* Yen gains as poor U.S. jobs data stokes recession fears
* Euro falls as market expects ECB to cut rates on Thursday
* Euro hits 1-month low vs yen; Aussie falls 1.7 pct vs dlr
(Adds quotes, changes byline, dateline, previous HONG KONG)
By Jessica Mortimer
LONDON, Jan 12 (Reuters) - The yen rose broadly, hitting a one-month high against the euro, on Monday as poor U.S. jobs data last week intensified global recession fears and tempered demand for higher-risk investments.
The euro was also under pressure as expectations gathered pace that the European Central Bank would opt for an aggressive interest rate cut later this week to shore up its flagging economy.
European shares retreated in early trade as investors continued to digest Friday's dismal U.S. payrolls data, which showed the world's largest economy lost over one million jobs in the final two months of the year.

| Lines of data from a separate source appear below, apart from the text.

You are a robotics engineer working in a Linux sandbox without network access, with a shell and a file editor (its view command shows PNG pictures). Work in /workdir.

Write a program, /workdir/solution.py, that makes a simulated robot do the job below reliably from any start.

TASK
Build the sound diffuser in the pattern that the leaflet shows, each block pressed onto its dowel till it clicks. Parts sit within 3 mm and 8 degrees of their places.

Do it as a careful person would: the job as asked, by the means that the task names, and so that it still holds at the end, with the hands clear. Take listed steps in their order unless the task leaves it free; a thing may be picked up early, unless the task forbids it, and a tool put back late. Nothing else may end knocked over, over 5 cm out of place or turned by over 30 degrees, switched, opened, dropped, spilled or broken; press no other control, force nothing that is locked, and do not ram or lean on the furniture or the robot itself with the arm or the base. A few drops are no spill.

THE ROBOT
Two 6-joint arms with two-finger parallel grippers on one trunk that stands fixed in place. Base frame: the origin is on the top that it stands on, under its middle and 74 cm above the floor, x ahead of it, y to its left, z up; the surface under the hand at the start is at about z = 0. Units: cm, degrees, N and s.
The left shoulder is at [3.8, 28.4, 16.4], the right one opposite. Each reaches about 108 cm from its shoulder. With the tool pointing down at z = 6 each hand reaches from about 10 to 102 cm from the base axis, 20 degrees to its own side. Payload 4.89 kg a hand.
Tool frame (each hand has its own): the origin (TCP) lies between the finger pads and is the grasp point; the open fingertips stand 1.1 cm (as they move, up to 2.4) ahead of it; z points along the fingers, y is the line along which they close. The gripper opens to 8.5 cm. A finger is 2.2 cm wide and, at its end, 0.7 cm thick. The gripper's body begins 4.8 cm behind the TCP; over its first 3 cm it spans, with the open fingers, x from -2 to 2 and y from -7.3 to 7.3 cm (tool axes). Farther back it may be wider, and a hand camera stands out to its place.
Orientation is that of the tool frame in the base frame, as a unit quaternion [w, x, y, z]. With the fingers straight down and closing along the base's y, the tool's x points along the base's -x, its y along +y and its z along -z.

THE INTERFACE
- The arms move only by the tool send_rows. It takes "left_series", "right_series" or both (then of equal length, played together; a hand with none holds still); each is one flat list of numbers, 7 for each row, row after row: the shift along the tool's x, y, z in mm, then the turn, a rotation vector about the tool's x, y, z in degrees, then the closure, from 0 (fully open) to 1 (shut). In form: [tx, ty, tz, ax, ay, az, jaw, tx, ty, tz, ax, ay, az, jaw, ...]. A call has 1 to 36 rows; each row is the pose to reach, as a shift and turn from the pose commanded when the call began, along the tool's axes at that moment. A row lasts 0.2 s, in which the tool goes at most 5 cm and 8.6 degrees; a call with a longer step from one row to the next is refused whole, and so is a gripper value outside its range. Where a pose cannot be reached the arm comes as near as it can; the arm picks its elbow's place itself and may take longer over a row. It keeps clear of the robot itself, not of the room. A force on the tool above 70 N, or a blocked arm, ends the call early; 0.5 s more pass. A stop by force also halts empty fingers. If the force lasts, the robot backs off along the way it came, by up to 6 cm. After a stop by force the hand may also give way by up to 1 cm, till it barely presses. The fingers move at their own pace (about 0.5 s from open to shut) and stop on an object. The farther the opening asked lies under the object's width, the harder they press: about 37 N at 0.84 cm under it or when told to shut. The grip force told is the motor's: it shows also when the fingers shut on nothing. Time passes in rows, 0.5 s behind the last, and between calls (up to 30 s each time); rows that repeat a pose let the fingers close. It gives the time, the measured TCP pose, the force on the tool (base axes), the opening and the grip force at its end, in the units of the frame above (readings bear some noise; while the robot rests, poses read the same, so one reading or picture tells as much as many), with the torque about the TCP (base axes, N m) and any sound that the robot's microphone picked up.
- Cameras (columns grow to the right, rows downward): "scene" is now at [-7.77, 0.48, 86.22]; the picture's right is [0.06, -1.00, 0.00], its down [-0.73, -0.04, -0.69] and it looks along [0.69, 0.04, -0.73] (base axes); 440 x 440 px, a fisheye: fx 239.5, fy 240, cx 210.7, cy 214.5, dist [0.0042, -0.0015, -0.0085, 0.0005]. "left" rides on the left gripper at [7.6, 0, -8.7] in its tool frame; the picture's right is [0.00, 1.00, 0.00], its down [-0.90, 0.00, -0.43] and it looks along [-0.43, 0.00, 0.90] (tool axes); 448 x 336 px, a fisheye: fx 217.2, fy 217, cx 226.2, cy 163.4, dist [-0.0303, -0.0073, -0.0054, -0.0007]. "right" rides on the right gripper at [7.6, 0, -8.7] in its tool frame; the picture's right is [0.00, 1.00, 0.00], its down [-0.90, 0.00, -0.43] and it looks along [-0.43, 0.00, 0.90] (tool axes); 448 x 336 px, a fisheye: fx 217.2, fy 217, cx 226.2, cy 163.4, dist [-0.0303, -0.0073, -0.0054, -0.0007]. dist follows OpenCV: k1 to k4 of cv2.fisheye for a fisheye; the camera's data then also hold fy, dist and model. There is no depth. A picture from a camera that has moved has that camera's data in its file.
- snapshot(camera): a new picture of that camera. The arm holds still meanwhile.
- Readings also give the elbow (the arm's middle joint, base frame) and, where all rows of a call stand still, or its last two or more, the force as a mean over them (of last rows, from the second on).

The jobs figures added to the torrent of woeful economic data from around the globe that has smothered a budding revival of risk appetite since the start of the year.
Heightened risk aversion boosted demand for the low-yielding yen, as well as the U.S. dollar, as investors rushed towards safer assets and unwound carry trades, where money is borrowed in yen to invest in high-yielding assets.
"The U.S. payrolls numbers were pretty dreadful and helped underline fears that the U.S. labour market is undergoing a severe deterioration, knocking market confidence and helping to fuel yen gains," BTM-UFJ currency economist Lee Hardman.
At 0830, the euro shed 0.7 percent against both the dollar and yen to $1.3342 <EUR=> and 120.12 yen <EURJPY=R>, a one-month low.
The dollar also fell against the yen, losing 0.2 percent to 90.08 <JPY=>.
The market's main focus this week will be on the European Central Bank interest rate decision on Thursday, with markets increasingly speculating that rate-setters will opt for a 50 basis point cut in response to recent weak data.
"Going into the meeting, the euro will be under pressure as the market expects the ECB will cut by 50 basis points as economic data argues in favour of aggressive easing," BTM-UFJ's Hardman said.
Currency strategists at Calyon said they are expecting a more modest quarter-point cut, but even a smaller-than-expected move would be a negative for the euro "as the market punishes the ECB for its lack of action".
The higher-yielding Australian dollar also fell sharply, losing 1.7 percent against the U.S. dollar to $0.6904 <AUD=>, weighed by risk aversion and falling commodity prices.
"Weakness in the equity markets has generally led to a weaker tone for the Australian dollar," Bank of America currency analyst David Powell said.
A weak Australian jobs survey on Monday also pressured the currency, showing job advertisements slumped to recessionary levels in December. This added to concerns that unemployment is set to rise sharply and underlining the case for more interest rate cuts in Australia [
].Among other news, the Russian central bank staged the latest in a series of mini-devaluations of its currency as it allowed the rouble to weaken for the second day running [
].(Reporting by Jessica Mortimer; Editing by Victoria Main)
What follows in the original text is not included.